Counterparty risk is a risk that buyers and sellers have to deal with when transacting with gold. In order to mitigate counterparty risk, there is an increased amount of time and resources that would have to be dedicated to support.
There are several factors that contribute to counterparty risk in gold transactions:

  • Difficulty in assessing the authenticity of gold: In order to properly assess whether gold is genuine or not, specialized equipment such as X-ray machines are needed. This means that buyers and sellers may have difficulty in verifying the authenticity of the gold they are buying or selling, which increases the risk of fraud.
  • Need for both buying and selling of gold: Gold transactions require both a buyer and a seller. This means that each party is exposed to the risk that the other party may default on their obligations. If the buyer defaults on their obligation to pay for the gold, the seller may be left holding the metal with no way to sell it. Conversely, if the seller fails to deliver the gold, the buyer may have paid for a product that they will never receive.
  • Difficulty in assessing the reputation of the dealer: Another factor that contributes to counterparty risk in gold transactions is the difficulty in assessing the reputation of the dealer. While there are reputable gold dealers, there are also fraudulent dealers who may sell fake or counterfeit gold. This means that buyers and sellers need to be careful when choosing a dealer and should research their reputation carefully.

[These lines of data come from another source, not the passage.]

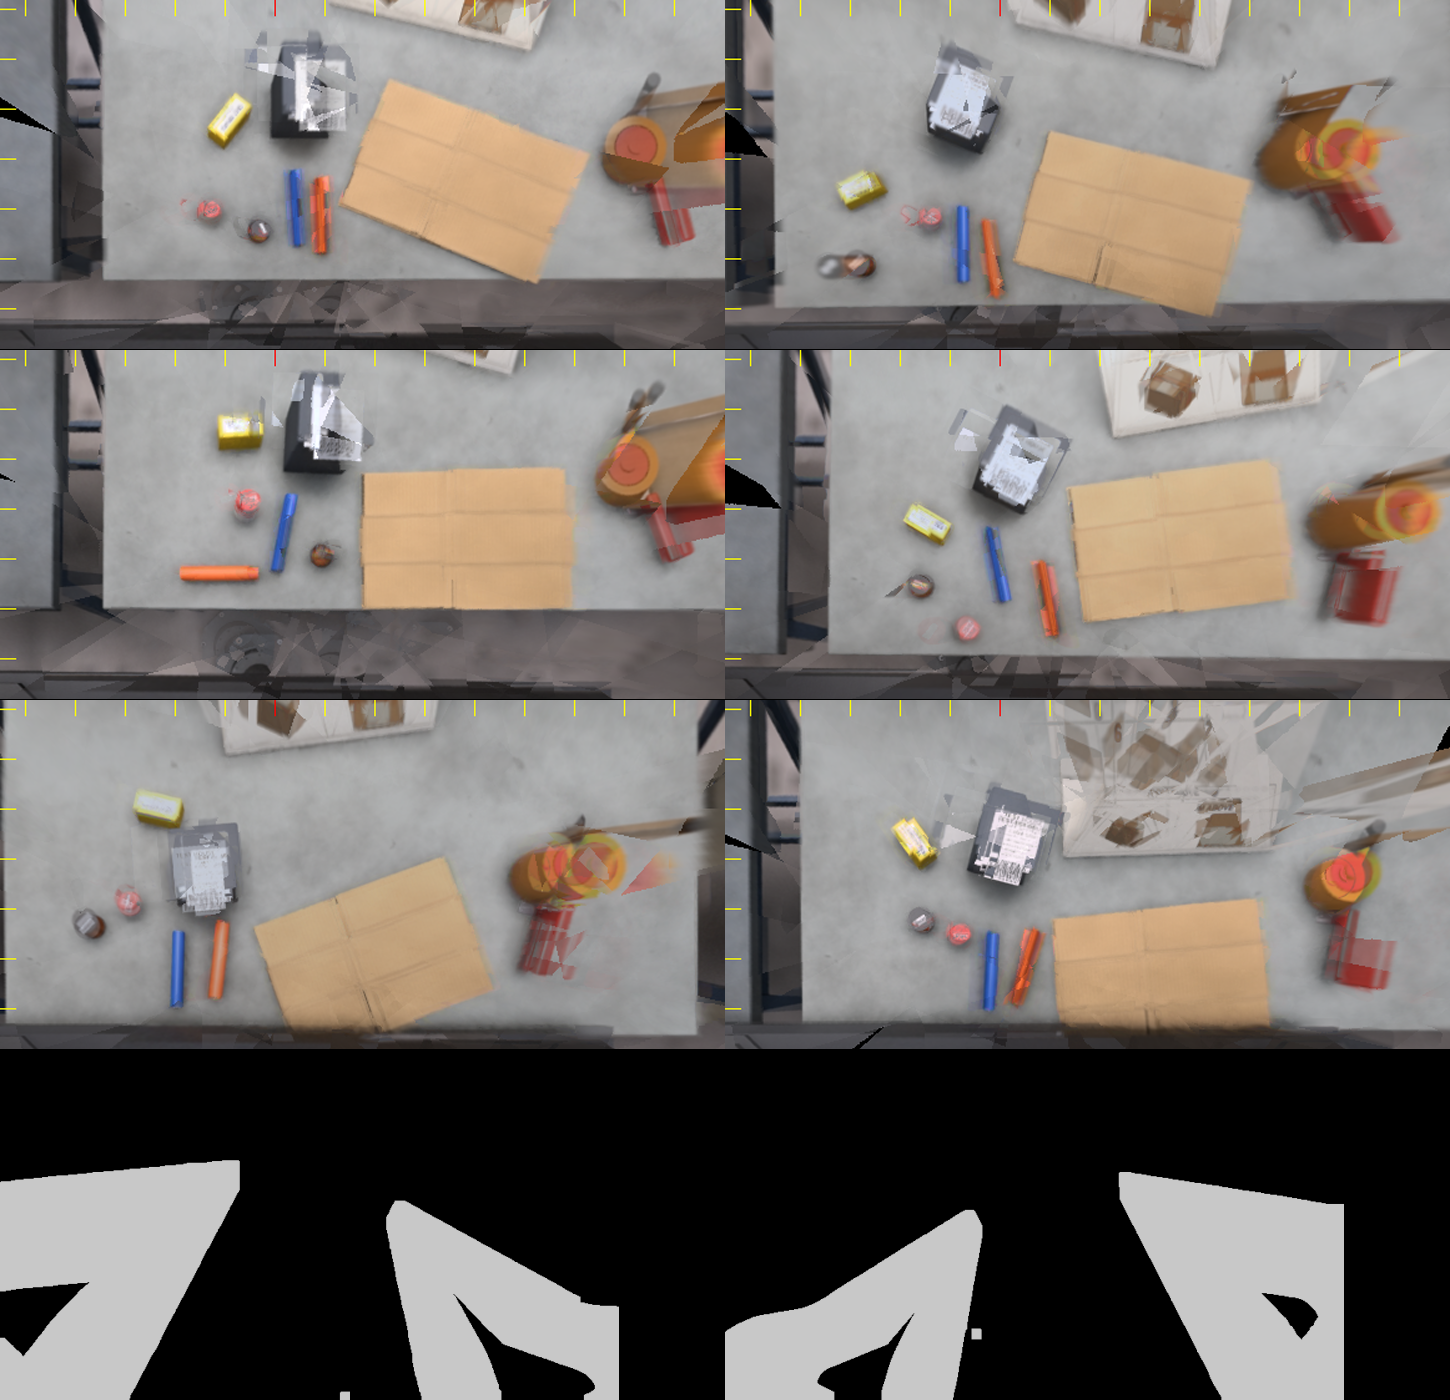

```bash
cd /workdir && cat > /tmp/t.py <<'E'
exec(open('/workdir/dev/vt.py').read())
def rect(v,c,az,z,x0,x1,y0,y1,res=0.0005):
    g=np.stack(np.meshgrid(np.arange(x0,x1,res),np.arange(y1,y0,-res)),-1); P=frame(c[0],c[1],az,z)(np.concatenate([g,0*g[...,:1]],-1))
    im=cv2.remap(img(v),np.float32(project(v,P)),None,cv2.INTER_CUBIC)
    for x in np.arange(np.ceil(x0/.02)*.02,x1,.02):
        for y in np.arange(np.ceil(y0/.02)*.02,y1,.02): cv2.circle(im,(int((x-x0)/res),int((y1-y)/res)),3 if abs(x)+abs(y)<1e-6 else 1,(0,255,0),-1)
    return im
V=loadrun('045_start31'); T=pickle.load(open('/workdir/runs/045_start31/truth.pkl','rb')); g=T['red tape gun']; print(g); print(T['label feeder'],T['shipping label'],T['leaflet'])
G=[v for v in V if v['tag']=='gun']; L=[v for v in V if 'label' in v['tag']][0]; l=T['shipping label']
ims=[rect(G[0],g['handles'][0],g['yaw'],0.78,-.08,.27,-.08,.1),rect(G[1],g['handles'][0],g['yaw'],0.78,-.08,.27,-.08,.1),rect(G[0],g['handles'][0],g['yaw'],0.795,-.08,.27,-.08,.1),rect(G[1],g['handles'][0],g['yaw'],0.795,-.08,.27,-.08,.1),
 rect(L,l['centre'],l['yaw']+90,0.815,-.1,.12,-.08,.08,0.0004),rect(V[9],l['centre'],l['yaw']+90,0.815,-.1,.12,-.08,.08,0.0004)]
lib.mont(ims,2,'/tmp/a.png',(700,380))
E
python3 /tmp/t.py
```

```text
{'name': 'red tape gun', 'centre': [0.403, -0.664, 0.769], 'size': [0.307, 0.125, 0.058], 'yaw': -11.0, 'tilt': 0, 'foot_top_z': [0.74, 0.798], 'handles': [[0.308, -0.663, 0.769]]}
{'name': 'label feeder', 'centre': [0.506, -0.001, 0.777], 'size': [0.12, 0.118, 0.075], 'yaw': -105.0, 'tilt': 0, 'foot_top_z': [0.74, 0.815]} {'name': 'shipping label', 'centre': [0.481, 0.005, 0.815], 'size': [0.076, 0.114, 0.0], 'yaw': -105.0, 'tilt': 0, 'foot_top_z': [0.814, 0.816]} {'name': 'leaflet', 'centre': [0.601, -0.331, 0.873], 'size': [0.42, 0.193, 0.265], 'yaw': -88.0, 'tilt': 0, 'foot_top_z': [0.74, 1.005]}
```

To mitigate counterparty risk in gold transactions, buyers and sellers should take several precautions. These may include:

  • Verifying the authenticity of the gold: Buyers and sellers should use specialized equipment, such as X-ray machines, to verify the authenticity of the gold. They should also work with reputable dealers who have a track record of selling genuine gold.
  • Using trusted intermediaries: Buyers and sellers can use trusted intermediaries, such as banks or other financial institutions, to facilitate gold transactions. These intermediaries can help to reduce the risk of default by providing guarantees or escrow services.
  • Conducting due diligence on the dealer: Buyers and sellers should conduct due diligence on the dealer before entering into a transaction. This may include checking their reputation with industry organizations, reviewing their track record, and speaking with other customers.


To summarize, there are a lot of inherent disadvantages of holding gold. From increased capital gains tax, risk of confiscation, gold clauses not being enforced, lack of cashflow, not matching CPI movement, gold bugs, usury laws, inconvenient denominations, increased regulations and counterparty risk are all items that need to be considered when investigating purchasing gold as an inflation hedge.